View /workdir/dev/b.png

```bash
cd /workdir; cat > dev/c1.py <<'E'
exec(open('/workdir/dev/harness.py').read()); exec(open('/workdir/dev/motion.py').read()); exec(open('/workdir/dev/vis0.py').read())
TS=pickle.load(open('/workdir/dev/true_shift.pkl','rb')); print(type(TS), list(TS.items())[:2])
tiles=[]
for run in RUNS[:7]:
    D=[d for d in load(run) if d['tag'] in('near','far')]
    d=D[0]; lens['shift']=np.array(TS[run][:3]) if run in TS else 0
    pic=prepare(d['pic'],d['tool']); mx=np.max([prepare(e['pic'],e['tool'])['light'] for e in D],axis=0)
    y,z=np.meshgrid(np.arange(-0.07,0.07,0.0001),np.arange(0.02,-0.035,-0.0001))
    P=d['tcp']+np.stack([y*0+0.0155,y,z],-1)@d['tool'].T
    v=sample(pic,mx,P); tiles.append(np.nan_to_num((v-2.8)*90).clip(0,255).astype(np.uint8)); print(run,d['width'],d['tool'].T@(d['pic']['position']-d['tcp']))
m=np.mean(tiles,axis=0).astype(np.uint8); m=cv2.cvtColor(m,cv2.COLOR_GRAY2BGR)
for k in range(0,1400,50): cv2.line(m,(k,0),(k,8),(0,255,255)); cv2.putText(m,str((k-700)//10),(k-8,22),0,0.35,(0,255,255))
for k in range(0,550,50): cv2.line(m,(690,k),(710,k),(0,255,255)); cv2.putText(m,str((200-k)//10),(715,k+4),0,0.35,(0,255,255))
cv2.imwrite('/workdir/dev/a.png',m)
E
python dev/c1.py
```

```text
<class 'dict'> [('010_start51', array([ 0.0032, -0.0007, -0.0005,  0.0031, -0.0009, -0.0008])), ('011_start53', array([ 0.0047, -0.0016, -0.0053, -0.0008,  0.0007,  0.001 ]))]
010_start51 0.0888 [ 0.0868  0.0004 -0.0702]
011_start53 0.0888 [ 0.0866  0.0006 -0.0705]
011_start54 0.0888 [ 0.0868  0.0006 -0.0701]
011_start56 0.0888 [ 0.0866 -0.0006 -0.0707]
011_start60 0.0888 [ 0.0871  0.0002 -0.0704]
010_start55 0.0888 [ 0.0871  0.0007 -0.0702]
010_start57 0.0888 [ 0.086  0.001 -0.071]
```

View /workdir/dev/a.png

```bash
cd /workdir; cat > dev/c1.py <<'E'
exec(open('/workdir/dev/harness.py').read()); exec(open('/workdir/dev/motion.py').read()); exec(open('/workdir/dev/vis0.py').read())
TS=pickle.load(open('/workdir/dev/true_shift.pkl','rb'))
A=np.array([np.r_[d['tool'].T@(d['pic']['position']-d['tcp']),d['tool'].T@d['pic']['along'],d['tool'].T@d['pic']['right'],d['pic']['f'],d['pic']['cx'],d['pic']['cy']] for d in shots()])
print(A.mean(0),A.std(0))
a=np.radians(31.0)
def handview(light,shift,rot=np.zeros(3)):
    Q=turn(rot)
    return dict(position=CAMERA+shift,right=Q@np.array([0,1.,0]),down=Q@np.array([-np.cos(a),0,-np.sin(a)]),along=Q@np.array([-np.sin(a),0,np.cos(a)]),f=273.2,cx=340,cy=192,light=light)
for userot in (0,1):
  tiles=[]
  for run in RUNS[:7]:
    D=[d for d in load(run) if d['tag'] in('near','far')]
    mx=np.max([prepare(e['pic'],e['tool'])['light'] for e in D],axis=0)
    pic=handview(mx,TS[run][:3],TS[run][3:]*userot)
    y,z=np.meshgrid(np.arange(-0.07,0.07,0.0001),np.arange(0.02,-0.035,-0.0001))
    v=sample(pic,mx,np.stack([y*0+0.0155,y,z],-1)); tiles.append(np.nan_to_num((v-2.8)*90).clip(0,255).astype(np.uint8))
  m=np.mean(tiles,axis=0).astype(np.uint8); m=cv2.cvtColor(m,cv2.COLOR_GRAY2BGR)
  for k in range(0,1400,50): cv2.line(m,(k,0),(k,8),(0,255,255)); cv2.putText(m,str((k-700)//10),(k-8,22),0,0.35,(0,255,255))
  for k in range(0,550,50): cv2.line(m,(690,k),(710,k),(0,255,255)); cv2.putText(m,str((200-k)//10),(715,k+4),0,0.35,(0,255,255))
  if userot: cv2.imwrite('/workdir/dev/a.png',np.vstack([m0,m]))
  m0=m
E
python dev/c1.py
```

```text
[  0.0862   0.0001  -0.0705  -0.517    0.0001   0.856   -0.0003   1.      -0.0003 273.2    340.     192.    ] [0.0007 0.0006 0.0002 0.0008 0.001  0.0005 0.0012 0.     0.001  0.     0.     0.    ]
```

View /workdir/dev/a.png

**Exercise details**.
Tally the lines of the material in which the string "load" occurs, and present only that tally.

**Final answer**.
4